The Connection Request Policy confirms the request is coming from a wireless device. The Network Policy validates the certificate is from the root domain CA and the user credentials are tied to the correct security group. The “RADIUS clients and servers” configuration is wholly dependent on your wireless implementation. 

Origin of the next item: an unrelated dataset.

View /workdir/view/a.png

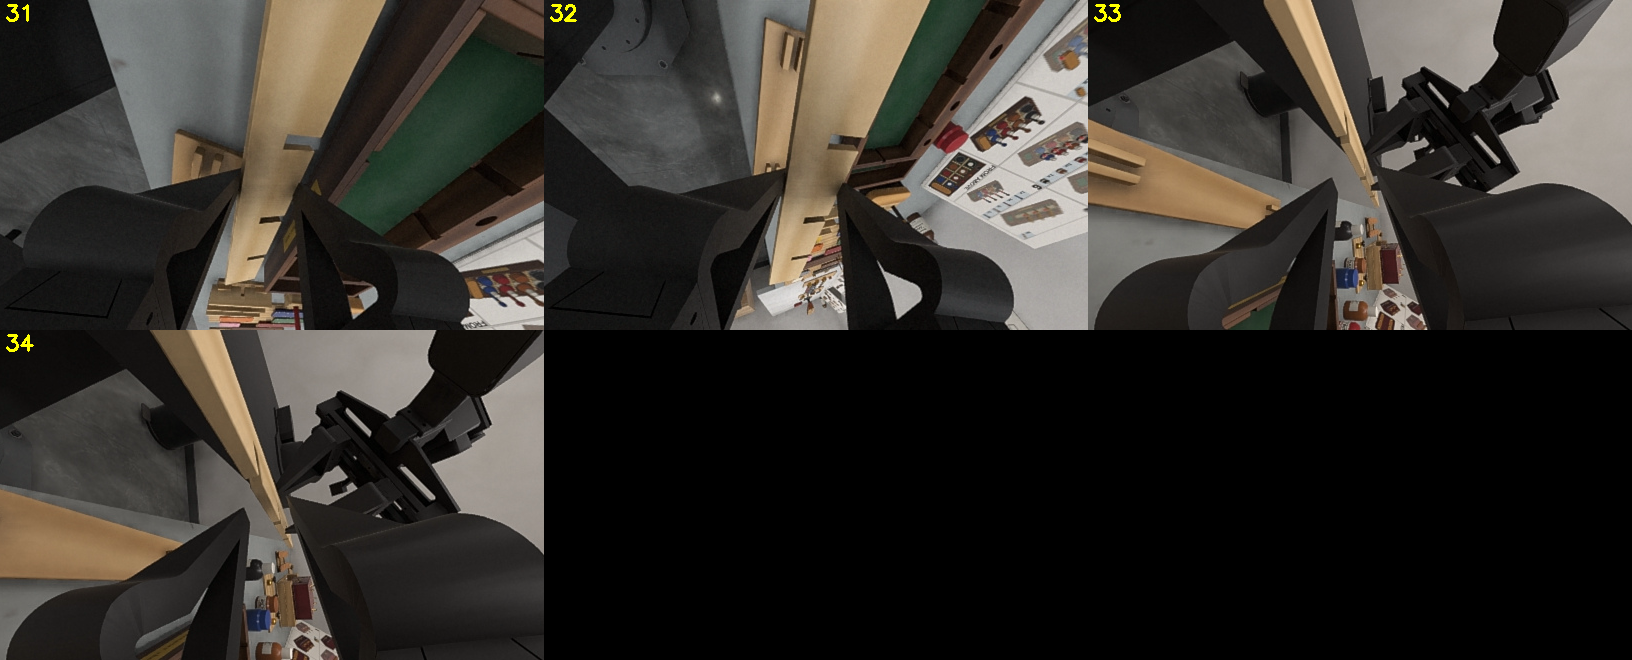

 Google Workspace Admin Console 

  1. Log into the Google Workspace admin console with administrative privileges.
  2. Expand “Devices” in the left navigation tree.  Select “Networks."
    Google Workspace Networks
  3. In the middle navigation tree, select the OU where the devices you want to join the RADIUS SSID are located. In this example, there is a “STUDENTS” OU.
  4. Click on the “Certificates” section.
    Google Workspace Certs
  5. Upload the certificate you exported from the CA. Give it a friendly name. Mark the checkbox by “Chromebook.” Click the “ADD” button.
    Google Workspace Add Cert
  6. In the middle navigation tree, select the OU where the student Chromebooks are located and click on the “Wi-Fi” area. 
  7. Click “ADD WI-FI."
  8. Fill in the following settings:   
    1. Checkmark by “Chromebooks"
    2. Name of wifi-network
    3. SSID of configured RADIUS network
    4. Checkbox by “Automatically connect”
    5. Security types is “WPA/WPA2 Enterprise (802.1X)”
    6. Protocol is “PEAP"
    7. Inner protocol is “Automatic”
    8. Username/password is the service account you created previously. Put in AD username and password.
    9. Server Certificate Authority; select the cert you uploaded in step 5.
    10. IP setting, accept defaults.
    11. Click on the “SAVE” button.
      Google Workspace WiFi 1
      Google Workspace WiFi 2
  9. Test, test, and test some more.

The final step of the process is to upload the certificate to the Google Workspace admin console, configure the RADIUS wifi network to use the service account already created, and automatically connect to the RADIUS network w/the AD credentials, confirmed by the presence of the certificate provided by the domain CA.

Summary

While this solution doesn't allow for the user granularity that a normal RADIUS deployment would, it allows for automated deployment and added security utilizing certificates and Active Directory authentication - instead of simply using MAC addresses that can be spoofed or a WPA key that would allow anyone with the password access to your secure network.

We hope this will save you some time and headache in deploying wireless to your next wave of Chromebooks.